Fast solution to the fair ranking problem using the Sinkhorn algorithm
This work addresses the practical scalability issue of fair ranking for recommender systems in online marketplaces, offering a significant speed improvement over prior methods.
The paper tackles the challenge of efficiently computing fair rankings in two-sided marketplaces by proposing a fast algorithm that transforms the problem into an unconstrained optimization and uses the Sinkhorn algorithm in a gradient ascent method. The result is a method that produces high-quality fair rankings and is approximately 1000 times faster than using commercial optimization software.
In two-sided marketplaces such as online flea markets, recommender systems for providing consumers with personalized item rankings play a key role in promoting transactions between providers and consumers.
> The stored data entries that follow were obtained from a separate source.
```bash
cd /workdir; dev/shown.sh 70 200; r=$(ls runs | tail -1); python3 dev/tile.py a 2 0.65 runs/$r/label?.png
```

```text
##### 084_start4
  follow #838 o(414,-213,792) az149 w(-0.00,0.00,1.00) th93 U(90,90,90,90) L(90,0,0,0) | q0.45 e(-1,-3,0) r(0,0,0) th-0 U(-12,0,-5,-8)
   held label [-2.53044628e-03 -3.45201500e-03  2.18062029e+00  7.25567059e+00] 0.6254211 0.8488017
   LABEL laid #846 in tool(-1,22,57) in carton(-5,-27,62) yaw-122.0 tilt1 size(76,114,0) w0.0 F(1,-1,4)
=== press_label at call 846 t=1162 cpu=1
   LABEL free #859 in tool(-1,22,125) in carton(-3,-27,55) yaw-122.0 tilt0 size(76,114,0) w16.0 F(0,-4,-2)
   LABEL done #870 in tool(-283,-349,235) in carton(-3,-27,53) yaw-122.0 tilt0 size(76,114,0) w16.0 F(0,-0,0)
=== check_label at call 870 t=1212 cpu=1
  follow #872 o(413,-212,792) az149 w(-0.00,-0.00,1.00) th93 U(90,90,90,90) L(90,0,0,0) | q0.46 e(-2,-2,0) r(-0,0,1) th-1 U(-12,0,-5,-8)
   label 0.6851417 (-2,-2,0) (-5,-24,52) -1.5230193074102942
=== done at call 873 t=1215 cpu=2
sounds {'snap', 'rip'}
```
Meanwhile, two-sided marketplaces face the problem of balancing consumer satisfaction and fairness among items to stimulate activity of item providers. Saito and Joachims (2022) devised an impact-based fair ranking method for maximizing the Nash social welfare based on fair division; however, this method, which requires solving a large-scale constrained nonlinear optimization problem, is very difficult to apply to practical-scale recommender systems. We thus propose a fast solution to the impact-based fair ranking problem. We first transform the fair ranking problem into an unconstrained optimization problem and then design a gradient ascent method that repeatedly executes the Sinkhorn algorithm. Experimental results demonstrate that our algorithm provides fair rankings of high quality and is about 1000 times faster than application of commercial optimization software.